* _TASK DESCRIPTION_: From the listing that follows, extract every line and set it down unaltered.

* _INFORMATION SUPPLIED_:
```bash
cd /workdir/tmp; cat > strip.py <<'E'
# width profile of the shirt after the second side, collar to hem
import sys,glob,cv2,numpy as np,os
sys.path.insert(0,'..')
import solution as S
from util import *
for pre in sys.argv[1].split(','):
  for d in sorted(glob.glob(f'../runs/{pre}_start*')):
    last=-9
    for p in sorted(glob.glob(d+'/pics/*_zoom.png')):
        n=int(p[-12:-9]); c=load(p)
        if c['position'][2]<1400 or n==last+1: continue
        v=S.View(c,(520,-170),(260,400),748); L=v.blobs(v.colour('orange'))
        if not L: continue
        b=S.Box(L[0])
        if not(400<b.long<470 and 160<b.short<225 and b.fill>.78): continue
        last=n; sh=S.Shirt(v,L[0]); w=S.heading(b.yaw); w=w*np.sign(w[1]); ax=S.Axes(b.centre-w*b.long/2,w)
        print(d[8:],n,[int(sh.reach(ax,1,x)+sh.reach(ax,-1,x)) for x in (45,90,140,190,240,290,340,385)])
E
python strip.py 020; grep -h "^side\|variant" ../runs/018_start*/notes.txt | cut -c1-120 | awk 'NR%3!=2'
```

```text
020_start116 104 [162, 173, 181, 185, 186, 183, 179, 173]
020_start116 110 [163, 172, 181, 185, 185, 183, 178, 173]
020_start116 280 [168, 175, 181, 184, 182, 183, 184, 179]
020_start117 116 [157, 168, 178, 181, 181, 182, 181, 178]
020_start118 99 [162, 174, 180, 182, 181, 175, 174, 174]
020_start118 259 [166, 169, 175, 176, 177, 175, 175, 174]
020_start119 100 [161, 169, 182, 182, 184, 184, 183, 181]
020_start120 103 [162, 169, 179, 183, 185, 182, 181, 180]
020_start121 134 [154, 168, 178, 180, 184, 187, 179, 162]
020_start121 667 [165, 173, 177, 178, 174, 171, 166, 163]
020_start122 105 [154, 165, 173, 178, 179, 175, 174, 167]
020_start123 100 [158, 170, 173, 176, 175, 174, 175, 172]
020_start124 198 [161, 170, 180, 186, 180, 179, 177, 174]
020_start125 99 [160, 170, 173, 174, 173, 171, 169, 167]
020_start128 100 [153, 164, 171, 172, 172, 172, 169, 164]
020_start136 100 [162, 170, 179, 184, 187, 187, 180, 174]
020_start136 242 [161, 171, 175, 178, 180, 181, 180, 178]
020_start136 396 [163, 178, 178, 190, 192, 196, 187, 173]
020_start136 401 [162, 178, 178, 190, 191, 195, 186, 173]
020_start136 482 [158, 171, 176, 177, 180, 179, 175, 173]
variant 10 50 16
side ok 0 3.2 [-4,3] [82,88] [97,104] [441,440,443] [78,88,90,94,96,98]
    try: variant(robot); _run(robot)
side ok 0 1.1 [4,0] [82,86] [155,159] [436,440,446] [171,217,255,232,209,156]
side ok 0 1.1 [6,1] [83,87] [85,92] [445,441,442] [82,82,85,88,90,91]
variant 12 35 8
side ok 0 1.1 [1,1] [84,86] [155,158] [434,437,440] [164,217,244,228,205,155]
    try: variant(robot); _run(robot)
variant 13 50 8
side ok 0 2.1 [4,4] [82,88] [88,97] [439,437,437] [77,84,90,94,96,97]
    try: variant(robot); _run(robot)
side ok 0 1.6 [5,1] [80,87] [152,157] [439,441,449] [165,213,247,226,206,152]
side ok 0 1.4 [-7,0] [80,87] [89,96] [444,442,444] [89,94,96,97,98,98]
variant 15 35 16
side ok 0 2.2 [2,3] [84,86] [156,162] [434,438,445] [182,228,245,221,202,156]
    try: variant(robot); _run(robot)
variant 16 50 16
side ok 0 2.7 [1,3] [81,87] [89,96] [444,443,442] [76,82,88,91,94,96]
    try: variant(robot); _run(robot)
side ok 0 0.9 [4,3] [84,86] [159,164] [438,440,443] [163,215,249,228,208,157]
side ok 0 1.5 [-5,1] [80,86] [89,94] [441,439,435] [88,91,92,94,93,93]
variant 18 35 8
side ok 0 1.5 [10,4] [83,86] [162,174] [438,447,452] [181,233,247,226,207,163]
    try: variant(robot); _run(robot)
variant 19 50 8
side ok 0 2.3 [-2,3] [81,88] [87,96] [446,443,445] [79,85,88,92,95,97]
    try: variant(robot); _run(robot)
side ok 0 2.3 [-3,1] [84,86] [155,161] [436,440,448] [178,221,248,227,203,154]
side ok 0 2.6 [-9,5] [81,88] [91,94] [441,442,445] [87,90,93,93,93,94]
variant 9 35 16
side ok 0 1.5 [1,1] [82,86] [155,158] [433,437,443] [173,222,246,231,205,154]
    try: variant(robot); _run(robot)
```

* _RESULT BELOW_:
```bash
cd /workdir/tmp; cat > strip.py <<'E'
# width profile of the shirt after the second side, collar to hem
import sys,glob,cv2,numpy as np,os
sys.path.insert(0,'..')
import solution as S
from util import *
for pre in sys.argv[1].split(','):
  for d in sorted(glob.glob(f'../runs/{pre}_start*')):
    last=-9
    for p in sorted(glob.glob(d+'/pics/*_zoom.png')):
        n=int(p[-12:-9]); c=load(p)
        if c['position'][2]<1400 or n==last+1: continue
        v=S.View(c,(520,-170),(260,400),748); L=v.blobs(v.colour('orange'))
        if not L: continue
        b=S.Box(L[0])
        if not(400<b.long<470 and 160<b.short<225 and b.fill>.78): continue
        last=n; sh=S.Shirt(v,L[0]); w=S.heading(b.yaw); w=w*np.sign(w[1]); ax=S.Axes(b.centre-w*b.long/2,w)
        print(d[8:],n,[int(sh.reach(ax,1,x)+sh.reach(ax,-1,x)) for x in (45,90,140,190,240,290,340,385)])
E
python strip.py 020; grep -h "^side\|variant" ../runs/018_start*/notes.txt | cut -c1-120 | awk 'NR%3!=2'
```

```text
020_start116 104 [162, 173, 181, 185, 186, 183, 179, 173]
020_start116 110 [163, 172, 181, 185, 185, 183, 178, 173]
020_start116 280 [168, 175, 181, 184, 182, 183, 184, 179]
020_start117 116 [157, 168, 178, 181, 181, 182, 181, 178]
020_start118 99 [162, 174, 180, 182, 181, 175, 174, 174]
020_start118 259 [166, 169, 175, 176, 177, 175, 175, 174]
020_start119 100 [161, 169, 182, 182, 184, 184, 183, 181]
020_start120 103 [162, 169, 179, 183, 185, 182, 181, 180]
020_start121 134 [154, 168, 178, 180, 184, 187, 179, 162]
020_start121 667 [165, 173, 177, 178, 174, 171, 166, 163]
020_start122 105 [154, 165, 173, 178, 179, 175, 174, 167]
020_start123 100 [158, 170, 173, 176, 175, 174, 175, 172]
020_start124 198 [161, 170, 180, 186, 180, 179, 177, 174]
020_start125 99 [160, 170, 173, 174, 173, 171, 169, 167]
020_start128 100 [153, 164, 171, 172, 172, 172, 169, 164]
020_start136 100 [162, 170, 179, 184, 187, 187, 180, 174]
020_start136 242 [161, 171, 175, 178, 180, 181, 180, 178]
020_start136 396 [163, 178, 178, 190, 192, 196, 187, 173]
020_start136 401 [162, 178, 178, 190, 191, 195, 186, 173]
020_start136 482 [158, 171, 176, 177, 180, 179, 175, 173]
variant 10 50 16
side ok 0 3.2 [-4,3] [82,88] [97,104] [441,440,443] [78,88,90,94,96,98]
    try: variant(robot); _run(robot)
side ok 0 1.1 [4,0] [82,86] [155,159] [436,440,446] [171,217,255,232,209,156]
side ok 0 1.1 [6,1] [83,87] [85,92] [445,441,442] [82,82,85,88,90,91]
variant 12 35 8
side ok 0 1.1 [1,1] [84,86] [155,158] [434,437,440] [164,217,244,228,205,155]
    try: variant(robot); _run(robot)
variant 13 50 8
side ok 0 2.1 [4,4] [82,88] [88,97] [439,437,437] [77,84,90,94,96,97]
    try: variant(robot); _run(robot)
side ok 0 1.6 [5,1] [80,87] [152,157] [439,441,449] [165,213,247,226,206,152]
side ok 0 1.4 [-7,0] [80,87] [89,96] [444,442,444] [89,94,96,97,98,98]
variant 15 35 16
side ok 0 2.2 [2,3] [84,86] [156,162] [434,438,445] [182,228,245,221,202,156]
    try: variant(robot); _run(robot)
variant 16 50 16
side ok 0 2.7 [1,3] [81,87] [89,96] [444,443,442] [76,82,88,91,94,96]
    try: variant(robot); _run(robot)
side ok 0 0.9 [4,3] [84,86] [159,164] [438,440,443] [163,215,249,228,208,157]
side ok 0 1.5 [-5,1] [80,86] [89,94] [441,439,435] [88,91,92,94,93,93]
variant 18 35 8
side ok 0 1.5 [10,4] [83,86] [162,174] [438,447,452] [181,233,247,226,207,163]
    try: variant(robot); _run(robot)
variant 19 50 8
side ok 0 2.3 [-2,3] [81,88] [87,96] [446,443,445] [79,85,88,92,95,97]
    try: variant(robot); _run(robot)
side ok 0 2.3 [-3,1] [84,86] [155,161] [436,440,448] [178,221,248,227,203,154]
side ok 0 2.6 [-9,5] [81,88] [91,94] [441,442,445] [87,90,93,93,93,94]
variant 9 35 16
side ok 0 1.5 [1,1] [82,86] [155,158] [433,437,443] [173,222,246,231,205,154]
    try: variant(robot); _run(robot)
```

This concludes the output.